There I was, hypomanic and homeless. I finally was weaned off of Prozac, became a broadcasting and journalism teacher, part-time, and was welcomed back to the original morning show that I worked for.
I was lucky.
There were many medical expose’s that indicated that SSRI’s may cause serious side effects that contribute to Akathisia, which is agitation, restlessness and distress. Other more frightening actions influenced by SSRI use were self-mutilation, suicide, and murder.
Also, it affected sex drive negatively. I remember a joke told on the Tonight Show that lack of libido was reason enough to want to kill yourself.
However, as time marched on and SSRI’s were being pimped by big pharmaceutical companies, the suicide and murder problems were no joke and there was plausible deniability provided by drug companies about the drugs.
A study done at Columbia University and Johns Hopkins says that doctors routinely prescribe not one but two or three SSRI’s and other psychopharmological drugs in combination with few if any serious studies to back up the multiple usage.

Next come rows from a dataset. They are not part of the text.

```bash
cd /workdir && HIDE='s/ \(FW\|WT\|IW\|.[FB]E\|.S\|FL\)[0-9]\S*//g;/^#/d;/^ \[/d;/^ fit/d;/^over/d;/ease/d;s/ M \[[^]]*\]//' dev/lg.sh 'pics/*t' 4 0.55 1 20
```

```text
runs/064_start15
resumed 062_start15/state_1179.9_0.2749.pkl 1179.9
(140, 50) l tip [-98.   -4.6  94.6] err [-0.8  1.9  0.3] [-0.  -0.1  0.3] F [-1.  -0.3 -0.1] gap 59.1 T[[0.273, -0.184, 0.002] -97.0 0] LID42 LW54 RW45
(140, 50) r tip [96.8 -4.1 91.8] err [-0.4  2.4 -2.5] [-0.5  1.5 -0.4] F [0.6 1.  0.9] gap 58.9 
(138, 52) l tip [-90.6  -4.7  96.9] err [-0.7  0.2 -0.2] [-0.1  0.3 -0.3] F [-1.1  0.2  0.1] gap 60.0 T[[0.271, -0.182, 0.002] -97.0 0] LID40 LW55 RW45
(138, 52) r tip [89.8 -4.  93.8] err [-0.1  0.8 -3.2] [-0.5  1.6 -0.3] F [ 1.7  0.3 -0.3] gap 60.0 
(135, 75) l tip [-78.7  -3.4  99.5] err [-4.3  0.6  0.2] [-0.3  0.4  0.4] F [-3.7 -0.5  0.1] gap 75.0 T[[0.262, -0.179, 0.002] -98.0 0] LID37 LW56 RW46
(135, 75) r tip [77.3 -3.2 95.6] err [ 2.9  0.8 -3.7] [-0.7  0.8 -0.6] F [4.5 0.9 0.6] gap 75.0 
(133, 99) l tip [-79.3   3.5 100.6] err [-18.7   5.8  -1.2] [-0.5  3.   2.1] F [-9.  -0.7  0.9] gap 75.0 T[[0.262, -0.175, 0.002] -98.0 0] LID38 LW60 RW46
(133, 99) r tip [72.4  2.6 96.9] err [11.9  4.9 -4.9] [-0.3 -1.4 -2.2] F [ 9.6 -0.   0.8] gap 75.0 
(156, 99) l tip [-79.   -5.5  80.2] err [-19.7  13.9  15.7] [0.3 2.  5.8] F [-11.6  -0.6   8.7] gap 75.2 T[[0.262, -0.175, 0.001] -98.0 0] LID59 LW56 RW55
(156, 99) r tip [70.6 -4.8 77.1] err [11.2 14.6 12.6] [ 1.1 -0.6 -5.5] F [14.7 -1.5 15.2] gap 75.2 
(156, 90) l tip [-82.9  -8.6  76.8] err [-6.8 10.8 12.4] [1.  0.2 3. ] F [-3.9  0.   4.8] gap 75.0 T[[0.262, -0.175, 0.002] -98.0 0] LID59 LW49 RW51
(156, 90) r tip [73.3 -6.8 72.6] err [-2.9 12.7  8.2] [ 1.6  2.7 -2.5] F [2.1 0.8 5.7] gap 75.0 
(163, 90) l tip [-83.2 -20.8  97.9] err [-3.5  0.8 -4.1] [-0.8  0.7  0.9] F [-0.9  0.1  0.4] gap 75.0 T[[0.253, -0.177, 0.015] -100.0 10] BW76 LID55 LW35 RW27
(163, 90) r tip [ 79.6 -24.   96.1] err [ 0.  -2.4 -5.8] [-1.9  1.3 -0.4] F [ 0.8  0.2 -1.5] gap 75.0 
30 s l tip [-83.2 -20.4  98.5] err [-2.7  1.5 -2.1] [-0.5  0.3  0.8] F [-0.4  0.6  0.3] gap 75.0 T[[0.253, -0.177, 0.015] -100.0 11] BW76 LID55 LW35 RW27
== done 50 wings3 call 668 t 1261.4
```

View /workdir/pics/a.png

It’s pretty obvious that the reason for these multiple prescriptions is that if one drug doesn’t work, then perhaps two or three will. Doctors are in essence performing uncontrolled experiments on their patients, hoping that in some scattershot way they might hit on a solution. But of course, drugs have dangerous interactions and most physicians are shooting in the dark with all the dangers that attend such bad marksmanship.
A new report now was produced with the headline that reads: Paxil for Teen Depression Prescribed on Misrepresented Results: New Analysis paints yet another grim picture about the use of Paxil.
The drug never should have been prescribed in teens to treat depression, as it was through the first decade of the 2000s, according to a new study.
According to a re-analysis of the original data from a 2001 study of paroxetine (Paxil) for teens with major depression, the drug was not effective and led to serious side effects, which is not how the results were presented 14 years ago.
“There have been warnings about Paxil for a long time,” including a 2007 Food and Drug Administration advisory on the risk of increased suicidality when antidepressants like paroxetine or imipramine are used to treat people age 18 to 24, according to Dr. Jon Jureidini of the University of Adelaide in Australia.
The authors of the 2001 study did not report suicide as a side effect, although the evidence was there, said Jureidini, a coauthor of the re-analysis.
“A broad community of people around the world have raised concerns,” he told Reuters Health by phone.
The original trial, known as ‘Study 329,’ ran from 1994 to 1998 and included 275 teens with major depression. For eight weeks, about a third of them received 20 to 40 milligrams (mg) of paroxetine, another third received up to 300 mg of imipramine (Tofranil), and a third received placebo pills.
The researchers, supported by paroxetine’s maker GlaxoSmithKline, measured the participants’ total Hamilton Depression Scale score before and after treatment, as well as several other mental health assessment scales.
The original published results described paroxetine as effective and safe.
In the new analysis, Jureidini and colleagues found that neither paroxetine nor imipramine were better than placebo for any measure of depression. Furthermore, the drugs did notably increase harms, like suicidal thoughts and behavioral problems in the paroxetine group and heart problems in the imipramine group.
Many times, we have heard time and time again that we are an over-medicated society, and the goal of drug companies and a compliant and harried medical establishment is ultimately to have some drug coursing through every individuals’ bloodstream. It’s a lot easier to quickly pop a pill or prescribe than it is to explore the reasons for a person’s distress.
Always remember the scenario in 1960’s science fiction movies of a dystopic future or Soviet-style world with drugs used to control minds.
Well, that future is here and the social control and culling we have dreaded or dismissed as conspiracy theory is now accepted in the form of a pill.